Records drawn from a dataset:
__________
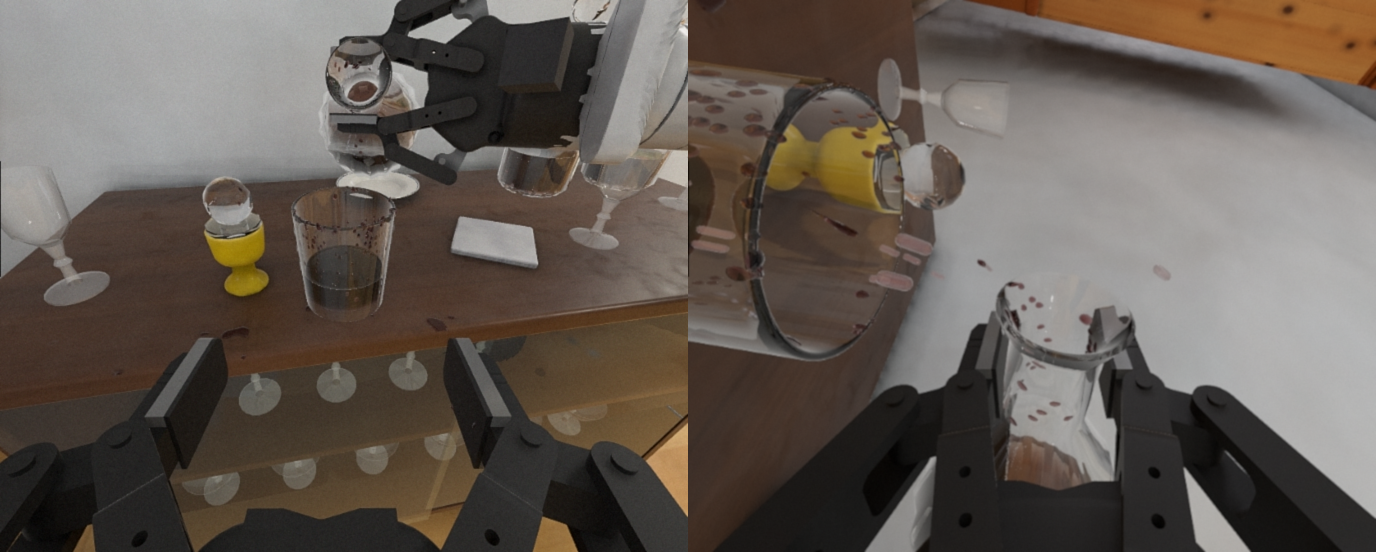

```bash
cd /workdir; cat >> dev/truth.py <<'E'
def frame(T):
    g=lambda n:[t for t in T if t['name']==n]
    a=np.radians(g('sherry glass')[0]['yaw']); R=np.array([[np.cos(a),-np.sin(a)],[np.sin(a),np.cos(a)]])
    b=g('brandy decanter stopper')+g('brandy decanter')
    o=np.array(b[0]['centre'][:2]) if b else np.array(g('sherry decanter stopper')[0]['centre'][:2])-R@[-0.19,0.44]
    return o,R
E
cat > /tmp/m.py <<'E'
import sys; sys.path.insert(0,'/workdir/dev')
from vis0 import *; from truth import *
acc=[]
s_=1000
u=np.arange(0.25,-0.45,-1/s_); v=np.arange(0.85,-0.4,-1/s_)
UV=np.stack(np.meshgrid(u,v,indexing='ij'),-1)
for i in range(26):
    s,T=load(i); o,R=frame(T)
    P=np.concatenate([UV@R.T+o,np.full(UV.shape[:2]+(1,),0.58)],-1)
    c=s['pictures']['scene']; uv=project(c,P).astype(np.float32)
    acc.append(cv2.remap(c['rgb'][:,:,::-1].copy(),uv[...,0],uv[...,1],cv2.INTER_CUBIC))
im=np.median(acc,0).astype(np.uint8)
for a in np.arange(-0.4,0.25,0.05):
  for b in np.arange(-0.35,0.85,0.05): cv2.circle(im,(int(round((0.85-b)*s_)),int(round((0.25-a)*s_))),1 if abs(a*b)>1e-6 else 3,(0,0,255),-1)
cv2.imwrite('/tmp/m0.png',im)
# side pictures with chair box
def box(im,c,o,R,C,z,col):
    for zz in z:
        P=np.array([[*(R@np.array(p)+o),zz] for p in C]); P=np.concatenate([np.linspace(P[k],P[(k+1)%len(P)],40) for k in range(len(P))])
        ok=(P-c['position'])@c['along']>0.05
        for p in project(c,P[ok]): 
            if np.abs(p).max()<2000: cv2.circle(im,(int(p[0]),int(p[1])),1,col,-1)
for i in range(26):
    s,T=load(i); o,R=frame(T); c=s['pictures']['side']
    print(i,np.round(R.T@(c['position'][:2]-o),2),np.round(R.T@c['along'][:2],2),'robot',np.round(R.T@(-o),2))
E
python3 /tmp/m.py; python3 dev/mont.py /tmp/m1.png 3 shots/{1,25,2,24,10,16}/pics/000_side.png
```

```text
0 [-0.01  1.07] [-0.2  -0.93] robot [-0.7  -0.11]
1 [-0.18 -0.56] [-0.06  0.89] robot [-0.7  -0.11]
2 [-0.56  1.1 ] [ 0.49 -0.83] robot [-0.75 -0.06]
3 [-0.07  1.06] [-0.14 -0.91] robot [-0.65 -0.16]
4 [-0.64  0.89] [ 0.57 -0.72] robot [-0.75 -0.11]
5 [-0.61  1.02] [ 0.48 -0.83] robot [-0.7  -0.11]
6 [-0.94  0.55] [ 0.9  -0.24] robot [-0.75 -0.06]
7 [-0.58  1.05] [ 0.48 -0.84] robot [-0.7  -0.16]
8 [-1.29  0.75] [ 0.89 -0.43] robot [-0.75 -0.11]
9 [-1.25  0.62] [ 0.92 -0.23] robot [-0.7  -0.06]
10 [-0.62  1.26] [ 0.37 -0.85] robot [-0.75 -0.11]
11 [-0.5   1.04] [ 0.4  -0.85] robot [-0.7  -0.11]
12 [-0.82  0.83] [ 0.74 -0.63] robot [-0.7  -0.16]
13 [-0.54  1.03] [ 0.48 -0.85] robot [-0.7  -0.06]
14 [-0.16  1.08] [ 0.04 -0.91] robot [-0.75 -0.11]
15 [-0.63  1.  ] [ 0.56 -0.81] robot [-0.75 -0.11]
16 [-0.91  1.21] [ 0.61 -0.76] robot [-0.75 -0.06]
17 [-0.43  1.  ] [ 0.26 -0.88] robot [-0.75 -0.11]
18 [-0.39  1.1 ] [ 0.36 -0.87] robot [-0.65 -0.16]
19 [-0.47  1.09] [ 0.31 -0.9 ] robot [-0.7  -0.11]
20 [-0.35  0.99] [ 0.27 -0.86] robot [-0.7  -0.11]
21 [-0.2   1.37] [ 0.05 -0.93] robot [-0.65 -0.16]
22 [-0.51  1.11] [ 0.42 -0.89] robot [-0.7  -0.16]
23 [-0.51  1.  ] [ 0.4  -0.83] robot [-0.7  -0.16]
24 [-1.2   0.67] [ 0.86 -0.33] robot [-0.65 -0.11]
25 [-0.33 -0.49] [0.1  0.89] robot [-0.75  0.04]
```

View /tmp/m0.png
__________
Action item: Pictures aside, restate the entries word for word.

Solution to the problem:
```bash
cd /workdir; cat >> dev/truth.py <<'E'
def frame(T):
    g=lambda n:[t for t in T if t['name']==n]
    a=np.radians(g('sherry glass')[0]['yaw']); R=np.array([[np.cos(a),-np.sin(a)],[np.sin(a),np.cos(a)]])
    b=g('brandy decanter stopper')+g('brandy decanter')
    o=np.array(b[0]['centre'][:2]) if b else np.array(g('sherry decanter stopper')[0]['centre'][:2])-R@[-0.19,0.44]
    return o,R
E
cat > /tmp/m.py <<'E'
import sys; sys.path.insert(0,'/workdir/dev')
from vis0 import *; from truth import *
acc=[]
s_=1000
u=np.arange(0.25,-0.45,-1/s_); v=np.arange(0.85,-0.4,-1/s_)
UV=np.stack(np.meshgrid(u,v,indexing='ij'),-1)
for i in range(26):
    s,T=load(i); o,R=frame(T)
    P=np.concatenate([UV@R.T+o,np.full(UV.shape[:2]+(1,),0.58)],-1)
    c=s['pictures']['scene']; uv=project(c,P).astype(np.float32)
    acc.append(cv2.remap(c['rgb'][:,:,::-1].copy(),uv[...,0],uv[...,1],cv2.INTER_CUBIC))
im=np.median(acc,0).astype(np.uint8)
for a in np.arange(-0.4,0.25,0.05):
  for b in np.arange(-0.35,0.85,0.05): cv2.circle(im,(int(round((0.85-b)*s_)),int(round((0.25-a)*s_))),1 if abs(a*b)>1e-6 else 3,(0,0,255),-1)
cv2.imwrite('/tmp/m0.png',im)
# side pictures with chair box
def box(im,c,o,R,C,z,col):
    for zz in z:
        P=np.array([[*(R@np.array(p)+o),zz] for p in C]); P=np.concatenate([np.linspace(P[k],P[(k+1)%len(P)],40) for k in range(len(P))])
        ok=(P-c['position'])@c['along']>0.05
        for p in project(c,P[ok]): 
            if np.abs(p).max()<2000: cv2.circle(im,(int(p[0]),int(p[1])),1,col,-1)
for i in range(26):
    s,T=load(i); o,R=frame(T); c=s['pictures']['side']
    print(i,np.round(R.T@(c['position'][:2]-o),2),np.round(R.T@c['along'][:2],2),'robot',np.round(R.T@(-o),2))
E
python3 /tmp/m.py; python3 dev/mont.py /tmp/m1.png 3 shots/{1,25,2,24,10,16}/pics/000_side.png
```

```text
0 [-0.01  1.07] [-0.2  -0.93] robot [-0.7  -0.11]
1 [-0.18 -0.56] [-0.06  0.89] robot [-0.7  -0.11]
2 [-0.56  1.1 ] [ 0.49 -0.83] robot [-0.75 -0.06]
3 [-0.07  1.06] [-0.14 -0.91] robot [-0.65 -0.16]
4 [-0.64  0.89] [ 0.57 -0.72] robot [-0.75 -0.11]
5 [-0.61  1.02] [ 0.48 -0.83] robot [-0.7  -0.11]
6 [-0.94  0.55] [ 0.9  -0.24] robot [-0.75 -0.06]
7 [-0.58  1.05] [ 0.48 -0.84] robot [-0.7  -0.16]
8 [-1.29  0.75] [ 0.89 -0.43] robot [-0.75 -0.11]
9 [-1.25  0.62] [ 0.92 -0.23] robot [-0.7  -0.06]
10 [-0.62  1.26] [ 0.37 -0.85] robot [-0.75 -0.11]
11 [-0.5   1.04] [ 0.4  -0.85] robot [-0.7  -0.11]
12 [-0.82  0.83] [ 0.74 -0.63] robot [-0.7  -0.16]
13 [-0.54  1.03] [ 0.48 -0.85] robot [-0.7  -0.06]
14 [-0.16  1.08] [ 0.04 -0.91] robot [-0.75 -0.11]
15 [-0.63  1.  ] [ 0.56 -0.81] robot [-0.75 -0.11]
16 [-0.91  1.21] [ 0.61 -0.76] robot [-0.75 -0.06]
17 [-0.43  1.  ] [ 0.26 -0.88] robot [-0.75 -0.11]
18 [-0.39  1.1 ] [ 0.36 -0.87] robot [-0.65 -0.16]
19 [-0.47  1.09] [ 0.31 -0.9 ] robot [-0.7  -0.11]
20 [-0.35  0.99] [ 0.27 -0.86] robot [-0.7  -0.11]
21 [-0.2   1.37] [ 0.05 -0.93] robot [-0.65 -0.16]
22 [-0.51  1.11] [ 0.42 -0.89] robot [-0.7  -0.16]
23 [-0.51  1.  ] [ 0.4  -0.83] robot [-0.7  -0.16]
24 [-1.2   0.67] [ 0.86 -0.33] robot [-0.65 -0.11]
25 [-0.33 -0.49] [0.1  0.89] robot [-0.75  0.04]
```

View /tmp/m0.png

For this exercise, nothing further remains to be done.